Правда, танахическая Песнь Песней, как и лирика испанского ивритоязычного «золотого века», продолжает парить над современной ивритской поэзией, но иврит сейчас другой. В создававшей его плеяде энтузиастов и поэтов Пен занял почетное место, поскольку играл с ивритом талантливо и изобретательно. Процесс произнесения его ивритских стихов доставляет, можно сказать, вкусовое удовольствие. К сожалению, при произнесении немногих сохранившихся русских опусов Пена язык и нёбо умоляют о пощаде.

Вот и вся история.
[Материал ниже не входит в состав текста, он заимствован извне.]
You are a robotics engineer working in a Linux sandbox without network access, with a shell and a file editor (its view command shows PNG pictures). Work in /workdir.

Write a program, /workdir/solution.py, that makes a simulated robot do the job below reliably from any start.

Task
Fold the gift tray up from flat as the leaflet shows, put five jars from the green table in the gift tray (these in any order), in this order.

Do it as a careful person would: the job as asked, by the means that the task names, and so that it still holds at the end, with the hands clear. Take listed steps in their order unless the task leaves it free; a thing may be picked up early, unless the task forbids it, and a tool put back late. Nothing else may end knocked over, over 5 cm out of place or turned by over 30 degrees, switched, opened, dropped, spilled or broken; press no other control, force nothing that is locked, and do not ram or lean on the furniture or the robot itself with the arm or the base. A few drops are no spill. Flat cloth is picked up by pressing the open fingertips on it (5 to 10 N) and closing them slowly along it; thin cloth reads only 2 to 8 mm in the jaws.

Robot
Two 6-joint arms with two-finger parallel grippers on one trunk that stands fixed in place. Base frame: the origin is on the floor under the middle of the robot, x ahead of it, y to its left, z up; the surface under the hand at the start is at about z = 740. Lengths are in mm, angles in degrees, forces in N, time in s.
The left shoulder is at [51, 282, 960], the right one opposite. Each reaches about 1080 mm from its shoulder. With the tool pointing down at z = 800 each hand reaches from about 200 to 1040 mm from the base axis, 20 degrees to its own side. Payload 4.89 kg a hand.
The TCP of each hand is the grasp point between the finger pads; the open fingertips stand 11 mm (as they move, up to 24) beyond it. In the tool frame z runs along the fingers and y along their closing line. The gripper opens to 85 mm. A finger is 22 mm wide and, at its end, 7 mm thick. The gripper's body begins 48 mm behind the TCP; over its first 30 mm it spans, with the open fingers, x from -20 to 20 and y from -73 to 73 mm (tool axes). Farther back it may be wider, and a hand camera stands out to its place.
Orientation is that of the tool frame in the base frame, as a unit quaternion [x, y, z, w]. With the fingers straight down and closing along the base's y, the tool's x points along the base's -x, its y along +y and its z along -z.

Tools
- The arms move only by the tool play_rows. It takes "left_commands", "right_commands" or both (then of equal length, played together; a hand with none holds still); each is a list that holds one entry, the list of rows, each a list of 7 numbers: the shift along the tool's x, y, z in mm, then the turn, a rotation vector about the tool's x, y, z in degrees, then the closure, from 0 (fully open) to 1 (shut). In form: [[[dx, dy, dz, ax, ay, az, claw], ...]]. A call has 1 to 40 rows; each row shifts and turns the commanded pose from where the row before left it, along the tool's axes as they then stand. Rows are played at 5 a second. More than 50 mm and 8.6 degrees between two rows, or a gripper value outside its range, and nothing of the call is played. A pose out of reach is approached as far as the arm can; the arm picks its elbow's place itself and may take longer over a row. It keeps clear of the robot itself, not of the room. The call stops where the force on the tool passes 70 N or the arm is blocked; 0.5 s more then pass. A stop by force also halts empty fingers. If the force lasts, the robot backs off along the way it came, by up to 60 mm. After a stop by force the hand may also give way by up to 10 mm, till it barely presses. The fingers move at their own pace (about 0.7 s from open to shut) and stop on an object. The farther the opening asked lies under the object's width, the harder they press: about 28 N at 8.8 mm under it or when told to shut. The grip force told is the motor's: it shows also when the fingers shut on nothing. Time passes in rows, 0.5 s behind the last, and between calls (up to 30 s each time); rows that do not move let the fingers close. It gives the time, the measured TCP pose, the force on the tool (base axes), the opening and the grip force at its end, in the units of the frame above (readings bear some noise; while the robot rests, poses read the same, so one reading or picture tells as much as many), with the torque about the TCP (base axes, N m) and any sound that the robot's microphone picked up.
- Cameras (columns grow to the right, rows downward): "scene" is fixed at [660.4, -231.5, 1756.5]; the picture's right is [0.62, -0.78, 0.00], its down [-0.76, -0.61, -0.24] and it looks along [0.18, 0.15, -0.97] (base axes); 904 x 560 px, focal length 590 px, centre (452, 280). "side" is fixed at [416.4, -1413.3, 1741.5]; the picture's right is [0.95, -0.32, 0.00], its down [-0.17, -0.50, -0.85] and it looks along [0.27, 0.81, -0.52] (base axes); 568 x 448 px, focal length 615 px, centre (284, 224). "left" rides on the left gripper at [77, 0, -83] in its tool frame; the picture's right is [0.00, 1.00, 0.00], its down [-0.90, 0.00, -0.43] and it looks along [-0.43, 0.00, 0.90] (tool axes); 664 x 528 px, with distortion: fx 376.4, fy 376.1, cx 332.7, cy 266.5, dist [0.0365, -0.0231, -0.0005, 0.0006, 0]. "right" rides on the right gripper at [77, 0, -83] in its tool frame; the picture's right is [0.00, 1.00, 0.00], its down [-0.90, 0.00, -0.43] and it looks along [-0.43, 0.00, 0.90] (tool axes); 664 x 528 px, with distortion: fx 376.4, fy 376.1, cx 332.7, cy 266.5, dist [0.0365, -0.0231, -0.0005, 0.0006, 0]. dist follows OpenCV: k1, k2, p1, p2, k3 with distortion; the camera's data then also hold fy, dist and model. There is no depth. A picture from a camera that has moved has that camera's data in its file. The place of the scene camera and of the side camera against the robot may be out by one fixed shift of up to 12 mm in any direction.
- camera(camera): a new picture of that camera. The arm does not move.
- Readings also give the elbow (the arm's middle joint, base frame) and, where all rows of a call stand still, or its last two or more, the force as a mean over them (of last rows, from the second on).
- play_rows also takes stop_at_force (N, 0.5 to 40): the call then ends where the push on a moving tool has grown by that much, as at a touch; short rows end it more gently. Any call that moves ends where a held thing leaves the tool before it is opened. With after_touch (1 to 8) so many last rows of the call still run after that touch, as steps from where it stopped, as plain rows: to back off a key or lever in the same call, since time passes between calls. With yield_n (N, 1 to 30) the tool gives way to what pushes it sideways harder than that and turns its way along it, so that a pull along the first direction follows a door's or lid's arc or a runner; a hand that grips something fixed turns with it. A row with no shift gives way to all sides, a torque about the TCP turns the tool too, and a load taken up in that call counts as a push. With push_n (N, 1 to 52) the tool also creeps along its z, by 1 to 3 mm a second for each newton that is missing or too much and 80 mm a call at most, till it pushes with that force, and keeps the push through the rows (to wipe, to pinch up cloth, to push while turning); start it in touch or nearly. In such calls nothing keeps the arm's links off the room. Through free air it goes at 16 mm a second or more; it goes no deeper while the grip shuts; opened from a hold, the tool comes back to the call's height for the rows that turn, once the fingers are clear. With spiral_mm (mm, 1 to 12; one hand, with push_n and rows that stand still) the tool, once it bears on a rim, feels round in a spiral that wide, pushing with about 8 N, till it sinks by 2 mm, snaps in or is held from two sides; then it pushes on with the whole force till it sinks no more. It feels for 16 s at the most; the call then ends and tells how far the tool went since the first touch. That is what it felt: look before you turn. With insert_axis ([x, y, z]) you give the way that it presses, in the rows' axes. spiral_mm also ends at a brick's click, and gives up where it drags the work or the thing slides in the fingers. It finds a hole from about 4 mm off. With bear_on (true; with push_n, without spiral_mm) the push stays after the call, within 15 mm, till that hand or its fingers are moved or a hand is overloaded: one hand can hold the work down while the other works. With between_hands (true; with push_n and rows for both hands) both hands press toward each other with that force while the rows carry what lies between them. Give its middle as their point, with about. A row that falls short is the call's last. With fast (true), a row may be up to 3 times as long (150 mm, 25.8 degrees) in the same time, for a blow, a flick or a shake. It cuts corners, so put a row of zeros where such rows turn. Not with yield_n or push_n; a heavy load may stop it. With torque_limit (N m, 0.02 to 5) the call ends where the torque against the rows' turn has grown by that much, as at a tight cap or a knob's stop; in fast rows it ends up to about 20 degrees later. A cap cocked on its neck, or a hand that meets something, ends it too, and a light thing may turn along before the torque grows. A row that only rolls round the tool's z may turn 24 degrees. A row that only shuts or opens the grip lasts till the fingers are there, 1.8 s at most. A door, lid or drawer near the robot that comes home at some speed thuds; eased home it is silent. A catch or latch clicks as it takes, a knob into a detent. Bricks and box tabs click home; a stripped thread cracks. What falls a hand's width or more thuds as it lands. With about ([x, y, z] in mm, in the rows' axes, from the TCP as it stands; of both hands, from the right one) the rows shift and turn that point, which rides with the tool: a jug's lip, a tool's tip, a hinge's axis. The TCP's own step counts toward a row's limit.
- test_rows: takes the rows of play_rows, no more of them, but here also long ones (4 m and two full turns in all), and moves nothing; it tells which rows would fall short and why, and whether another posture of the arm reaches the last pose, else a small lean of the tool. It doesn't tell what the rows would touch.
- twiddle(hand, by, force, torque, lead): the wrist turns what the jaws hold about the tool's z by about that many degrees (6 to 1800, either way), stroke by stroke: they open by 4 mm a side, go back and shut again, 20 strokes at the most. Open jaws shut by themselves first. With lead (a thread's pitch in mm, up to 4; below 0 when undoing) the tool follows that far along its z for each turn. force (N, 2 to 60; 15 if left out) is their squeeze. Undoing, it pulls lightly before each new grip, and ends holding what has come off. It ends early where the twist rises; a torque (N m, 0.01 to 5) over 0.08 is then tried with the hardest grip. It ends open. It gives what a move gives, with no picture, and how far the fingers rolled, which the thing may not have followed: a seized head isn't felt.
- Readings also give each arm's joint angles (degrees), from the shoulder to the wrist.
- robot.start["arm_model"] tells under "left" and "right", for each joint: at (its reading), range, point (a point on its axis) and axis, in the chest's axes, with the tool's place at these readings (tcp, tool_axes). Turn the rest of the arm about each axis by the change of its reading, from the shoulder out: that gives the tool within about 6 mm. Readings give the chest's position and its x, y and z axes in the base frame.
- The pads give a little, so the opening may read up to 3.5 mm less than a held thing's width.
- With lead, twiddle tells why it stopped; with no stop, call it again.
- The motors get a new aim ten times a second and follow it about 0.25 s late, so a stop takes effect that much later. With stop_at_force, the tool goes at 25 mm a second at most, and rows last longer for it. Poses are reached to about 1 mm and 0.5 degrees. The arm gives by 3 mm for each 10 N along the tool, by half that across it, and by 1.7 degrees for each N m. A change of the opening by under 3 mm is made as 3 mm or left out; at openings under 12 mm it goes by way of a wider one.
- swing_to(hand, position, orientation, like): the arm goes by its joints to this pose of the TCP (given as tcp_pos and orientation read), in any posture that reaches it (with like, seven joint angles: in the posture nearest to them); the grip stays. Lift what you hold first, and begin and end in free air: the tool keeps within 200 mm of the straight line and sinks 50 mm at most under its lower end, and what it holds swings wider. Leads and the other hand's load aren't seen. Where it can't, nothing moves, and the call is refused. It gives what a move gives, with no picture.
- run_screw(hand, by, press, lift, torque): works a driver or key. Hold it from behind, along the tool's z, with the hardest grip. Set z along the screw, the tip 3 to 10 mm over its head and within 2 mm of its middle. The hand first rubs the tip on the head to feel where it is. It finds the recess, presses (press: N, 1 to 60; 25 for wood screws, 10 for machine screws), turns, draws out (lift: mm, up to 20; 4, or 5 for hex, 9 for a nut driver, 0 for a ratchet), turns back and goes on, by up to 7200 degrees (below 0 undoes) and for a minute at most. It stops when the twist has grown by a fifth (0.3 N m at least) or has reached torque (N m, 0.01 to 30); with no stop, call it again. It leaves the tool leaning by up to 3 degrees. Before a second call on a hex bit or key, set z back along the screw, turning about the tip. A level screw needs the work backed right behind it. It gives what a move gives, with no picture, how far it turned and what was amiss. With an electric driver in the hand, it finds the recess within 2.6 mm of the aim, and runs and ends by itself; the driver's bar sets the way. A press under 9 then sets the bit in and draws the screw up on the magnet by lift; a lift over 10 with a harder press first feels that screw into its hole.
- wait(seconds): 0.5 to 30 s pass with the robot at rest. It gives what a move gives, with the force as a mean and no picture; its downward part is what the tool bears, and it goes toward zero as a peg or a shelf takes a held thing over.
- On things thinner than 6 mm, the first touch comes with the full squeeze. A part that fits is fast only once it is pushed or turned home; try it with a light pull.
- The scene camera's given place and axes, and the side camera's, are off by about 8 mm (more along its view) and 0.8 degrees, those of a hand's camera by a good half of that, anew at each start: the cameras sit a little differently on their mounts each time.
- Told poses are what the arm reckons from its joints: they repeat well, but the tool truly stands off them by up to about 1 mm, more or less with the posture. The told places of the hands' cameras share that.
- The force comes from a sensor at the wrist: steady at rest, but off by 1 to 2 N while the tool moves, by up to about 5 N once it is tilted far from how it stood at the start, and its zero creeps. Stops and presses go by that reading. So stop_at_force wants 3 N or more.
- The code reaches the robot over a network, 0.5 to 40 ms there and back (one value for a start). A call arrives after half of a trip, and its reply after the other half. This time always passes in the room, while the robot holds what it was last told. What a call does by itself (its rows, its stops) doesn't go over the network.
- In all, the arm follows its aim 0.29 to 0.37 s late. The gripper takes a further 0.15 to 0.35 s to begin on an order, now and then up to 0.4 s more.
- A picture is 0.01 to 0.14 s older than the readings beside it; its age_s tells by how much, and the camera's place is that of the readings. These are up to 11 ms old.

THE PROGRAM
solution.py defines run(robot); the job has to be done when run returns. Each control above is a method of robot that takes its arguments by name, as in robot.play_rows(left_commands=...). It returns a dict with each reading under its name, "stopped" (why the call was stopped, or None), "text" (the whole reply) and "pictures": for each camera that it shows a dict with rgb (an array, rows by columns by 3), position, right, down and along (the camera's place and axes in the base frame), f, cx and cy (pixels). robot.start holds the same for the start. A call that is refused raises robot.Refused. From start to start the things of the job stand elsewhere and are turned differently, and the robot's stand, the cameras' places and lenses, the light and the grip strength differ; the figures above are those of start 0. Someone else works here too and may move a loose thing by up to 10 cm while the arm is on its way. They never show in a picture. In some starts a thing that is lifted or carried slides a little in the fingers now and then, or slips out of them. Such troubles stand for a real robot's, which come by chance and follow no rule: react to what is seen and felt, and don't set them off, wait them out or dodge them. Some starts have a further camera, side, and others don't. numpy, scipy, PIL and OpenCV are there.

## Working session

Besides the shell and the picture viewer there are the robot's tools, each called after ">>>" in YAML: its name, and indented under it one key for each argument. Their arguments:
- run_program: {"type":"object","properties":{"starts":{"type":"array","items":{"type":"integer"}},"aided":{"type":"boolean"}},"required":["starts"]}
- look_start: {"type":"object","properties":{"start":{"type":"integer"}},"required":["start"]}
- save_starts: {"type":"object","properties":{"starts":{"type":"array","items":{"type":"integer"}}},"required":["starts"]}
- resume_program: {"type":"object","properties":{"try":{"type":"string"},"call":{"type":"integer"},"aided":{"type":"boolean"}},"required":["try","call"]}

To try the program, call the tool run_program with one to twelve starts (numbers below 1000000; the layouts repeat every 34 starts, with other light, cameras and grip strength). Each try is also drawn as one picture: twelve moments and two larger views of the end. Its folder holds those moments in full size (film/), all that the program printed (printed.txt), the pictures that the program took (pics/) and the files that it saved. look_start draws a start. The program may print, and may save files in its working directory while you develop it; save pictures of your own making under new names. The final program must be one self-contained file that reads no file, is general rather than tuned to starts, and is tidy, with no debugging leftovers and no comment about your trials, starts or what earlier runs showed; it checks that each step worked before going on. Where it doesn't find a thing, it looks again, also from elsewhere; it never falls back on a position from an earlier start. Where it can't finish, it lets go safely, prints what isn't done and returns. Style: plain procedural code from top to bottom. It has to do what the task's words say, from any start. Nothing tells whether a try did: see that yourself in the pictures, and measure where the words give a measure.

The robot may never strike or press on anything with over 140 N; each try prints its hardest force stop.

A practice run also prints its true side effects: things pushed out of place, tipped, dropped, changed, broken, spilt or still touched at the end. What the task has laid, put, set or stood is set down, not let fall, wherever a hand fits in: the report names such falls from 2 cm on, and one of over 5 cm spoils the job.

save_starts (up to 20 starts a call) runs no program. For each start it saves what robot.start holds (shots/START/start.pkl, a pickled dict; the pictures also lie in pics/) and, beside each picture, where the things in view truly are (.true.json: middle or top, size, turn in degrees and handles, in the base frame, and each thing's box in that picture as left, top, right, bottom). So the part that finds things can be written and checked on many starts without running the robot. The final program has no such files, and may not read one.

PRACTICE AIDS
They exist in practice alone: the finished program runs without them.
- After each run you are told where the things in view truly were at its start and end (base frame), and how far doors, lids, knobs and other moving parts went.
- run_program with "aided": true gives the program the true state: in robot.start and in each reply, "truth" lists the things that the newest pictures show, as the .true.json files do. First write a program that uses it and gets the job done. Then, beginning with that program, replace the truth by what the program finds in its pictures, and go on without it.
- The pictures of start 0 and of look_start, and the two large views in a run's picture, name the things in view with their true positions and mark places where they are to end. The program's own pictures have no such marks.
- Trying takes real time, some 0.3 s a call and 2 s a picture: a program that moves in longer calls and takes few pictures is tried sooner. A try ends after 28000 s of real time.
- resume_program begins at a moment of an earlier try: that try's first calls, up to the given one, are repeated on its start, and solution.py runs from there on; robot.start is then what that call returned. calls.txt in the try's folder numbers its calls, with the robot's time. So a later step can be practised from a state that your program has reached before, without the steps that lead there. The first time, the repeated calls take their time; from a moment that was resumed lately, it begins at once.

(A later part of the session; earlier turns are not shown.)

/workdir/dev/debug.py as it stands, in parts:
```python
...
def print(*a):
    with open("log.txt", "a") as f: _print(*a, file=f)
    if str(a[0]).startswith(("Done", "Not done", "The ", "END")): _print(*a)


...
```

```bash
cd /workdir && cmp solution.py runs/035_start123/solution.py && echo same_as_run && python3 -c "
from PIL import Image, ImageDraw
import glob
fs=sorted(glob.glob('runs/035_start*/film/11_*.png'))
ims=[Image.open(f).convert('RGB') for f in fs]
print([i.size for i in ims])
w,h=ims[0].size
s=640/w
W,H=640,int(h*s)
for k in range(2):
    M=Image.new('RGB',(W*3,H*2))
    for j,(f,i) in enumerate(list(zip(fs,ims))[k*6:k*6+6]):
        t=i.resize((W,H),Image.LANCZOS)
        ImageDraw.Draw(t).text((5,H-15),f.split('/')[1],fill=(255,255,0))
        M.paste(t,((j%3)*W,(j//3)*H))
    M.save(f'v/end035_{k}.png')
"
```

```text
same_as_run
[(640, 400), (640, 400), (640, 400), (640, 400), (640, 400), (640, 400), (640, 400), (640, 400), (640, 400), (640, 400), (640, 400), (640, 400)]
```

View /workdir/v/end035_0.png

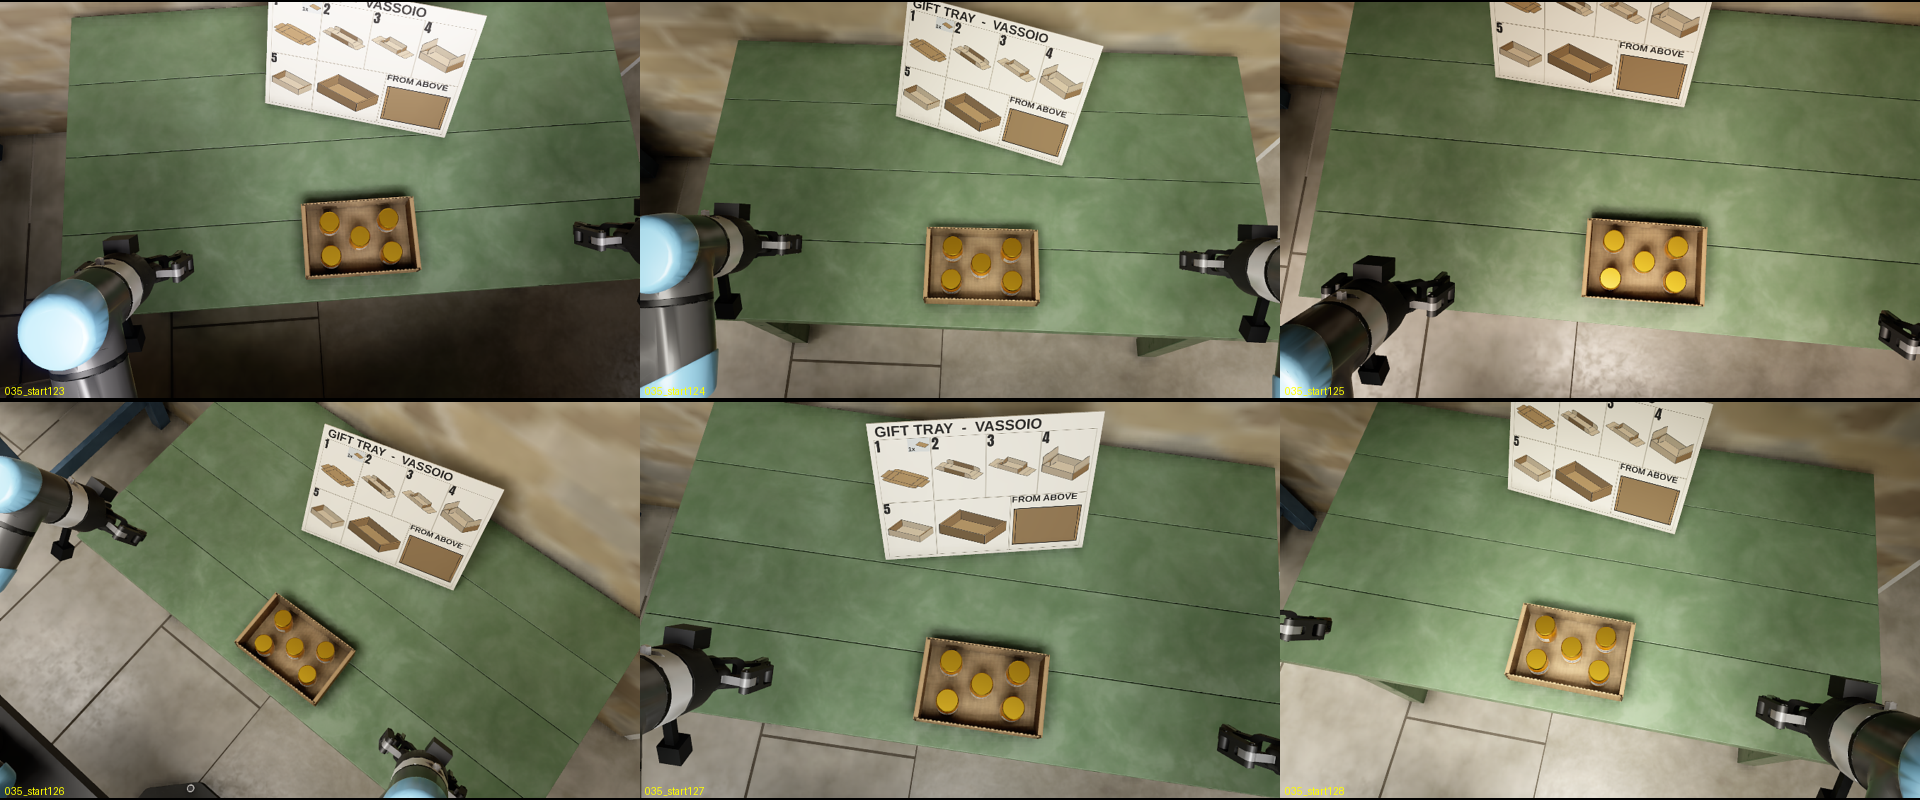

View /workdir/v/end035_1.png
На мой взгляд, то была не любовь, а пьеса, придуманная и сыгранная людьми, сформированными русским Серебряным веком. И системой Станиславского.

В конце восьмидесятых годов я подружилась с некоторыми людьми «Габимы» и была оштрафована билетом на постановку «Простой истории» по Агнону. Штрафовали меня за общую нелюбовь к системе в искусстве и к системе Станиславского в том числе.

Билет был в почетный восьмой ряд, что подсказывало необходимость каракулевой шубки, давно просившейся из шкафа на прогулку. Все шло чин чинарем, пока на сцене не решили иллюстрировать погром разрезанием пуховых подушек крестообразным движением бритвы. На этом театр, в сущности, закончился. Началась суматоха. Пух прилипал к потной коже, штапелю, шерсти, изделиям из хлопка и льна и, разумеется, к каракулю моей шубки и бархату шляпки. Я чихала, кашляла и чесалась не меньше и не больше, чем окружающие. К счастью, у меня не случился приступ астмы, как у моей соседки слева.